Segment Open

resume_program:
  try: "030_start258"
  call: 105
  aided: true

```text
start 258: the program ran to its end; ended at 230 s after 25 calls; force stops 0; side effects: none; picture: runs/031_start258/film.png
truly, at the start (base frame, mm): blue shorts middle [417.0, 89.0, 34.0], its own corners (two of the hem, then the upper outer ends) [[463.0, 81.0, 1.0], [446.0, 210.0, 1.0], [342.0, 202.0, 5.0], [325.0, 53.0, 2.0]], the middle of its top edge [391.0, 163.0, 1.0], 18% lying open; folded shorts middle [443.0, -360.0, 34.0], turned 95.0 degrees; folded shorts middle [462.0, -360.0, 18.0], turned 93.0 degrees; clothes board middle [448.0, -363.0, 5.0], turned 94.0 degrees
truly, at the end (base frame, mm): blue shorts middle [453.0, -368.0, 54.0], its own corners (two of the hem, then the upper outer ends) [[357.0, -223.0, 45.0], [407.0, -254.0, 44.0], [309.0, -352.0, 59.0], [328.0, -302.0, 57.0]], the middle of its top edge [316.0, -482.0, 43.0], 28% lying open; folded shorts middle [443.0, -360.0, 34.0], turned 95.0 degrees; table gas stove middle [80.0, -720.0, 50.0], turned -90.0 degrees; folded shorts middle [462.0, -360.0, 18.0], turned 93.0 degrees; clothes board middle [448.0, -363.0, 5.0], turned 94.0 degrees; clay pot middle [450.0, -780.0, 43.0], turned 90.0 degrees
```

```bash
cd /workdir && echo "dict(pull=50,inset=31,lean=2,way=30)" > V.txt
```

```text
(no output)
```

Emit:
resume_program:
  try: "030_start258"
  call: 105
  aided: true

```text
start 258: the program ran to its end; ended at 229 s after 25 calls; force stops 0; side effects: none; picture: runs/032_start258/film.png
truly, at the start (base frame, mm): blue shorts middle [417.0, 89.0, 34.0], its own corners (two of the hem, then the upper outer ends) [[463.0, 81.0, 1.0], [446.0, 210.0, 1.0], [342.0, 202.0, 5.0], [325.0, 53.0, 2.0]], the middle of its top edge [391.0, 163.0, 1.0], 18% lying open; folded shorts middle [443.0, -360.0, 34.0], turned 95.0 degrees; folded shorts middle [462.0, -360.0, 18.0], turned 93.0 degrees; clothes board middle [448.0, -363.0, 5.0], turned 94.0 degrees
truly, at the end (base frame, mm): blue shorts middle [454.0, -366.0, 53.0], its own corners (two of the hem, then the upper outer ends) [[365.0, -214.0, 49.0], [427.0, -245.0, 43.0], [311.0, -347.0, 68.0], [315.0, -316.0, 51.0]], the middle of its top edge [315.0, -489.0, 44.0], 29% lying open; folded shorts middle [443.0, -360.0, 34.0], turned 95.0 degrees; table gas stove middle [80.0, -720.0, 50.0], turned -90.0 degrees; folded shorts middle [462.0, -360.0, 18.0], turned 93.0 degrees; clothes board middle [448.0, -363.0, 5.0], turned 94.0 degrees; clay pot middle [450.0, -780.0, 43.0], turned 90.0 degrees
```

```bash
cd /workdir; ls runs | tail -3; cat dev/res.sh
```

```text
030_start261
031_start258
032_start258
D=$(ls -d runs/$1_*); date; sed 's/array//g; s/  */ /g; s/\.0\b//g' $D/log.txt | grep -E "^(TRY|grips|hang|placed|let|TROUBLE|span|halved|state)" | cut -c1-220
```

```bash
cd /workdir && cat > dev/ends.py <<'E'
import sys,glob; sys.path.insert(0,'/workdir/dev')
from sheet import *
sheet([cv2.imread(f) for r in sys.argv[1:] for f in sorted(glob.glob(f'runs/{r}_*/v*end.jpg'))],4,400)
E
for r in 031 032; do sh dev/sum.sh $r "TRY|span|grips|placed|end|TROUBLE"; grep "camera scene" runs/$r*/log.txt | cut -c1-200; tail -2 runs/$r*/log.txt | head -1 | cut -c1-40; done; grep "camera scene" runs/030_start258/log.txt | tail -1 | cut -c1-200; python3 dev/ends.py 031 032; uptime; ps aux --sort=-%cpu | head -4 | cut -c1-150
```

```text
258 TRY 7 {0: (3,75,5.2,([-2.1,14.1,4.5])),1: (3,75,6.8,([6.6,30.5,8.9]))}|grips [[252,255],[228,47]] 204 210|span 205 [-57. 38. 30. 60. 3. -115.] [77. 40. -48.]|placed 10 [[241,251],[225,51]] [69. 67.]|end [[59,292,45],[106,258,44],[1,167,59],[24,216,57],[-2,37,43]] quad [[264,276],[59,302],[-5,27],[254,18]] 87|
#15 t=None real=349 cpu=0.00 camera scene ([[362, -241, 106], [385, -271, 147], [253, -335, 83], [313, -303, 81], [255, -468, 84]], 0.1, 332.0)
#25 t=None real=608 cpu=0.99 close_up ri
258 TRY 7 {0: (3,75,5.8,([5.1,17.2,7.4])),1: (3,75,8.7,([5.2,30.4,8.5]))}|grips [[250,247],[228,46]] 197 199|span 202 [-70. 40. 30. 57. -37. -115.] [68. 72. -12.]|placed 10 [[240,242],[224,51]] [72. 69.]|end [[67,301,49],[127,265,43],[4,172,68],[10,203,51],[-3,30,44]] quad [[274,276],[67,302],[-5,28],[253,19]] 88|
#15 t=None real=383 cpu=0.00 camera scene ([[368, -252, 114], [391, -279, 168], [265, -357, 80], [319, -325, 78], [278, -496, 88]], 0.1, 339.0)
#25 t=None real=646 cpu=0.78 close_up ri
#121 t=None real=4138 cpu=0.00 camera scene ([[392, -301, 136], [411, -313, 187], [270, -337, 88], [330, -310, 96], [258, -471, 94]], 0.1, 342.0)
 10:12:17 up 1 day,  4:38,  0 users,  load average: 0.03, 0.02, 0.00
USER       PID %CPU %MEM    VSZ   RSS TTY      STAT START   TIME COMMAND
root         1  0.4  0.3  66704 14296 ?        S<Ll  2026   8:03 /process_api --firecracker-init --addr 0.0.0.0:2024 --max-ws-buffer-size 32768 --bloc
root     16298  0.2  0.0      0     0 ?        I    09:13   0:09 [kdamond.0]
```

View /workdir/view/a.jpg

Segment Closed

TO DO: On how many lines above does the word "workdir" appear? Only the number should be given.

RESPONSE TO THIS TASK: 5